Afinal, a restrição da oferta da matéria-prima catapultou seu preço no mercado internacional.
Essa riqueza levou o país a ser batizado de "Venezuela Saudita", em alusão à Arábia Saudita.
Isso também se refletiu no estilo de vida. O argentino Miguel Ángel Diez, que morou em Caracas entre 1977 e 1982, lembra que a capital venezuelana era popularmente chamada de "a sucursal do céu".
Aquela Venezuela próspera e dos ‘petrodólares’ (dólares obtidos com a exportação de petróleo) atraiu intelectuais, psicanalistas, psicólogos, entre outros profissionais, além de imigrantes latino-americanos e europeus, que buscavam oportunidades econômicas no país democrático.
Em contraste com o Brasil, a Argentina, o Uruguai e o Chile, que viviam ditaduras militares, a Venezuela era governada por presidentes eleitos pelo voto popular. O país já havia passado por golpes de Estado e ditaduras.
Durante vários anos, como lembrou o economista e analista político venezuelano Luis Vicente León, da empresa de pesquisa e análises Datanalisis, a Venezuela investiu a renda do petróleo em infraestrutura, na construção de escolas e de universidades e na distribuição de bolsas de estudo no exterior para os venezuelanos.
‘Herança’
Para ele, o problema, porém, foi que o país vinha "administrando bem" essa riqueza desde os anos 1950, mas "se deslumbrou e errou no excesso de gastos" com os preços altos do petróleo dos anos 1970. Foi uma bolha que acabou estourando, diz.
"Era dinheiro demais e em vez de ter sido investido em mais medidas de longo prazo, foi gasto sem planejamento. Quando o preço do petróleo caiu, no inicio dos anos 1980, e o boom dos anos 1970 acabou, o país tinha dívidas.

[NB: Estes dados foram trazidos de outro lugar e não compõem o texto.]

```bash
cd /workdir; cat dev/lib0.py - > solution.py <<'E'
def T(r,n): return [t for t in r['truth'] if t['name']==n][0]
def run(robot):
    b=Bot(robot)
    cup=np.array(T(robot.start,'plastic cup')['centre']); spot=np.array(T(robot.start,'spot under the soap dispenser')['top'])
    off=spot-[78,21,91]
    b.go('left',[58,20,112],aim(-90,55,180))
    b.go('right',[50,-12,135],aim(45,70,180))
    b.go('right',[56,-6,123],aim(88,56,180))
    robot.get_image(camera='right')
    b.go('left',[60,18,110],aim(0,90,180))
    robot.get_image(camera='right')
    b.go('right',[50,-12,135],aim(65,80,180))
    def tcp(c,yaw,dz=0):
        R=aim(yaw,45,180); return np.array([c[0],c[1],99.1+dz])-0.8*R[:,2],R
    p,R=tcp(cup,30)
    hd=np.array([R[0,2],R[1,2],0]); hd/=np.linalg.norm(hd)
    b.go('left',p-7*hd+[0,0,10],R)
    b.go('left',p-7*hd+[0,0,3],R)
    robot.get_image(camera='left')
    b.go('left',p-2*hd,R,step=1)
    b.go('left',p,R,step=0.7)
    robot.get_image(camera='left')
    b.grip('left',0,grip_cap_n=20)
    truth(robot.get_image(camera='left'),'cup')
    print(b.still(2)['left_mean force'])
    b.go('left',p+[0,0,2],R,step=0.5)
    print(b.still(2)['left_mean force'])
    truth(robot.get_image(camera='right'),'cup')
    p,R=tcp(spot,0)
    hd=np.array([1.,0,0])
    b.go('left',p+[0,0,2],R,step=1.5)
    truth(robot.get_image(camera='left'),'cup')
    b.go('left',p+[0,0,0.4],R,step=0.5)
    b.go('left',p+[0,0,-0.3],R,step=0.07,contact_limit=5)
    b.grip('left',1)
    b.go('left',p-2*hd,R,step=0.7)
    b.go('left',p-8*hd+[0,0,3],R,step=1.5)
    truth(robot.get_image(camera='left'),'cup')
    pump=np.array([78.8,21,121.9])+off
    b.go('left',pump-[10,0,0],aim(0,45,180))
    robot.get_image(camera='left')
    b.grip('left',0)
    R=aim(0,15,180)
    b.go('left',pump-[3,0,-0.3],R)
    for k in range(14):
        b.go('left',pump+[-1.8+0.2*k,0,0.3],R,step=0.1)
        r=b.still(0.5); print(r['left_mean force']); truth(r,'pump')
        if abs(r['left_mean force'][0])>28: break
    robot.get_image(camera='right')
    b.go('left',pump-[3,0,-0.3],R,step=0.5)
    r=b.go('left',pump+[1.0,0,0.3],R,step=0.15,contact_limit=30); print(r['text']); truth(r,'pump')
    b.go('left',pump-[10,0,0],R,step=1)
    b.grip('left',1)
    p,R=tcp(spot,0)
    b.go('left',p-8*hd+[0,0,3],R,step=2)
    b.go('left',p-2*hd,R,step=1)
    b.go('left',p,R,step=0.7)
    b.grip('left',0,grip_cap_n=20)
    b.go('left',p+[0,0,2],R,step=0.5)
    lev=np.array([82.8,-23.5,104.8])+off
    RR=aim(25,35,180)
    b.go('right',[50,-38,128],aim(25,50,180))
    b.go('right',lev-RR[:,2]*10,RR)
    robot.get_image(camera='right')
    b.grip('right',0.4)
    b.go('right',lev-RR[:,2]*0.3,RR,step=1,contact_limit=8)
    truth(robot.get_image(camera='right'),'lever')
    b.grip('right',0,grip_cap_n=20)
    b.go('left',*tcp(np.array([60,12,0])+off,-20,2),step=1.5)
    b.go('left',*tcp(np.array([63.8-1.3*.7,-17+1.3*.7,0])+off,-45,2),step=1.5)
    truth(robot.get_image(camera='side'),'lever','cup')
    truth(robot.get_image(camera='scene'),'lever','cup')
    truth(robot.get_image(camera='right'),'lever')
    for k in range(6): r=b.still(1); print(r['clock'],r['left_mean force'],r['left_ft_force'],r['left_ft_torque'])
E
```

Foi como receber uma herança e não saber administrá-la", lembra León.
Sem a renda do petróleo, sua principal mercadoria, e com desorganização econômica, a Venezuela passou a registrar alta da inflação e queda no Produto Interno Bruto (PIB).
Esse revés, contudo, não afetou tanto os segmentos mais ricos da população, que continuavam a desfrutar de uma vida com mais privilégios em relação a seus vizinhos sul-americanos, como lembram os entrevistados pela reportagem da BBC News Brasil.
‘Pêndulo’
Especialistas venezuelanos costumam dizer que o petróleo é o bem e o mal do país.
Isso porque a Venezuela possui uma das maiores reservas comprovadas da matéria-prima no mundo, mas dele é "dependente demais", ressalvam. Sucessivos governos deixaram de desenvolver a indústria local e privilegiaram um modelo de importação de bens de consumo o que acabou por acentuar a dependência.
O petróleo é o principal produto exportado pela Venezuela, que importa grande parte do que consome em outros setores, incluindo alimentos. Na prática, quando o preço do petróleo cai, o país arrecada menos, dependendo da sua capacidade de produção.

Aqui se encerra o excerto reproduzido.